Well done that man !
Trouble is, the flytipper may just have driven a bit further down then road and repeated the dumping.

This is what happens when penny-pinching councils stop the free service to pick up large items and the official tip / skip sites spend more time shut than open, not to mention the petty rules about what you can dump there !
 
Well done that man !
Trouble is, the flytipper may just have driven a bit further down then road and repeated the dumping.

This is what happens when penny-pinching councils stop the free service to pick up large items and the official tip / skip sites spend more time shut than open, not to mention the petty rules about what you can dump there !
None of that is any excuse to fly tip, especially in beautiful countryside. Anyone who does that needs banishing to the acid mines
 
We walked on the Paddington arm of the Grand Union Canal yesterday and it was 13 miles of absolutely disgusting levels of littering.

Mostly empty cans, drinks bottles and fast food packaging but also clothing, tins of paint and even a bloody kitchen sink. I've never seen anything quite like it. The whole length of the canal.
 
This is what happens when penny-pinching councils stop the free service to pick up large items
The man is driving an expensive car.
Round my way it's a whole £15 for 3 items and my only gripe as someone who can't drive stuff to the tip is that some quite small things would count as one item.
 
The man is driving an expensive car.
Round my way it's a whole £15 for 3 items and my only gripe as someone who can't drive stuff to the tip is that some quite small things would count as one item.
I paid more than that for three items to be taken away last year. Two of them were taken from the front garden before the rubbish lorry ever turned up :facepalm: (I don't know how they knew that the mouldy freezer still worked and the clean but clapped out fridge didn't but they took the right one).
 
Two of them were taken from the front garden before the rubbish lorry ever turned up :facepalm:
That works for me too - annoyingly they consistently chop the compressor out of fridges and leave the steel shell with inconvenient insulation stuck to it.
 
I paid more than that for three items to be taken away last year. Two of them were taken from the front garden before the rubbish lorry ever turned up :facepalm: (I don't know how they knew that the mouldy freezer still worked and the clean but clapped out fridge didn't but they took the right one).

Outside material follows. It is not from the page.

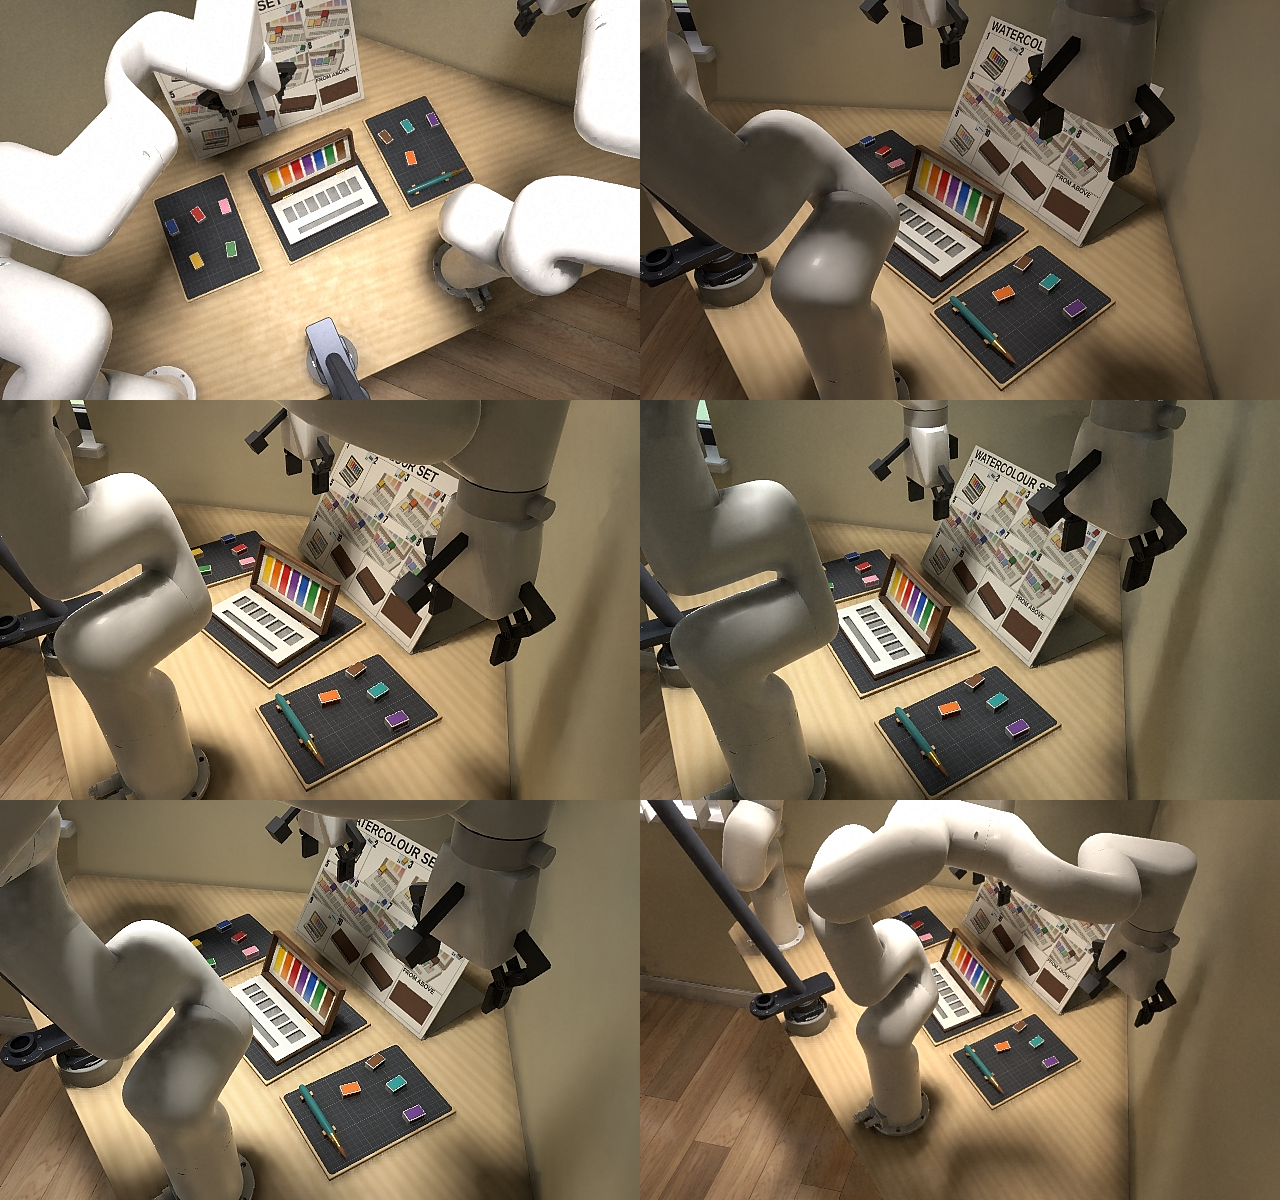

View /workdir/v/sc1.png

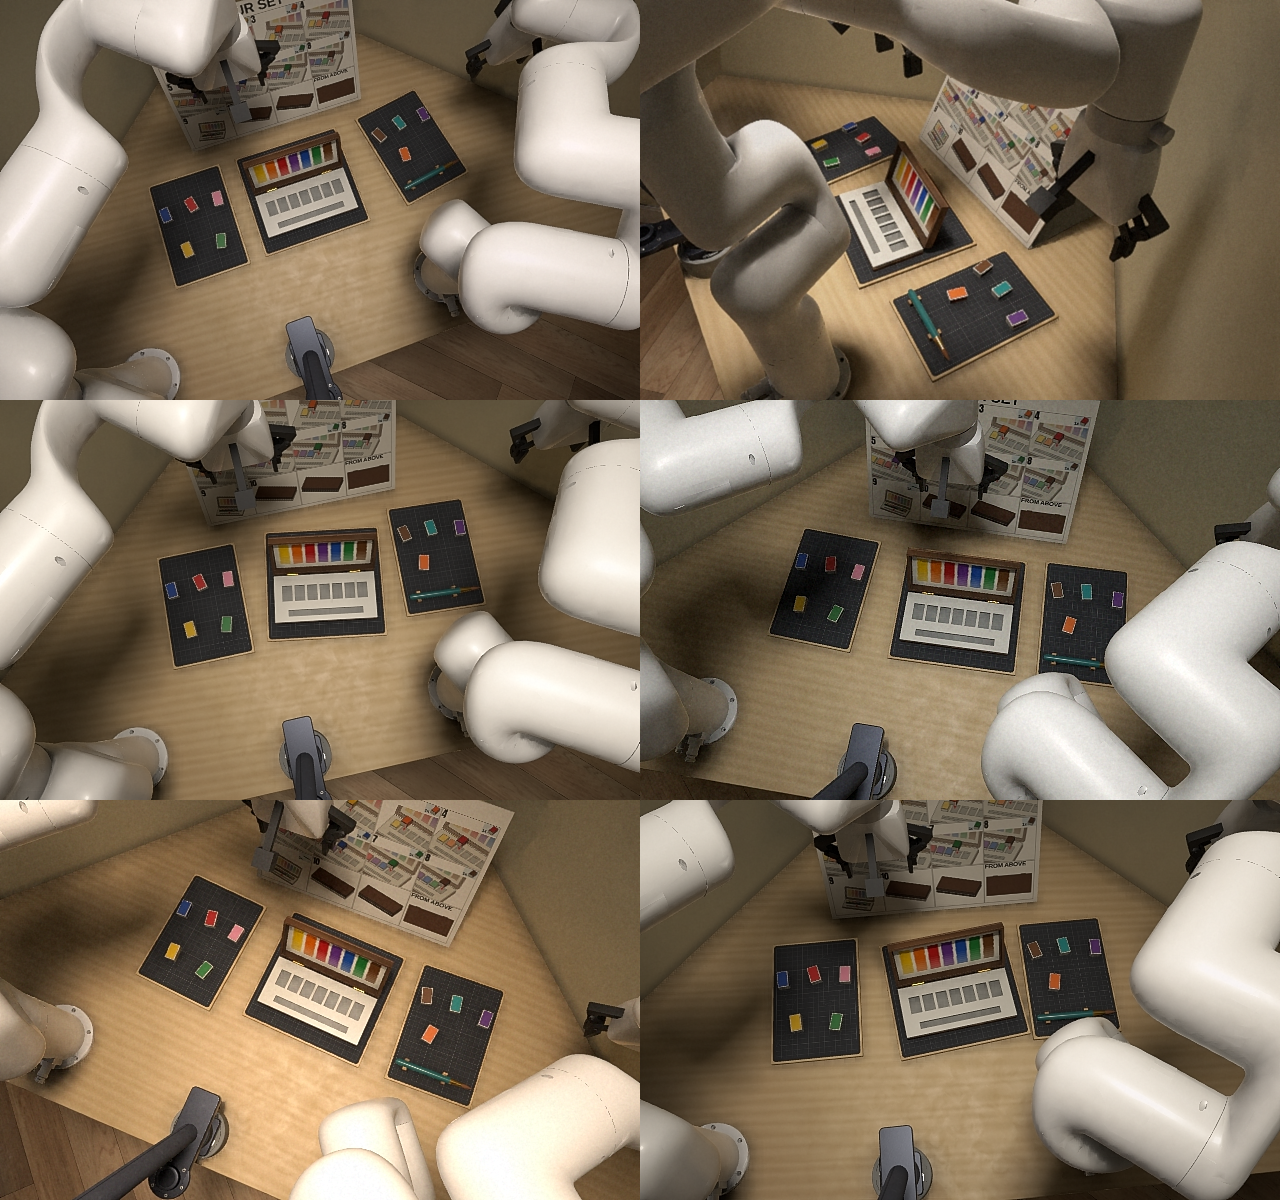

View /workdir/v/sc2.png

Luck probably. We had the same once - I got an angry text from the council saying they came to collect but nothing was there. We had put it out, just turns out passers by were keen on a divan bed with the screws missing and parts of an old computer.

I find the cost a joke though; 23 quid for six items (although they do count three bin bags as one item which is great). We have some awful problems with rubbish in some parts and it doesn’t surprise me it’s in the areas struggling most financially. Nearly 25quid is a huge amount of money.
 
It’s £42.50 for bulky items uplift here. That’s too much, and almost certainly results in flytipping.

They won’t take car tyres though. In fact nobody will. We had some old tyres as planters, which seemed at good idea at the time, but when we decided to get rid of them nobody would take them. I took them to the tip, but was turned away. The guy even hinted I should fly tip them. “Then the council are required to pick them up”. I didn’t. I tried to get a scrap yard to take them, but he wanted me to pay him £12 per tyre. Garages wanted me to pay them too. I eventually found a garage where a guy let me put them in a consignment that was being taken away that day, but only because the boss was away on his lunch.

I drove around for ages asking various places before I found this guy.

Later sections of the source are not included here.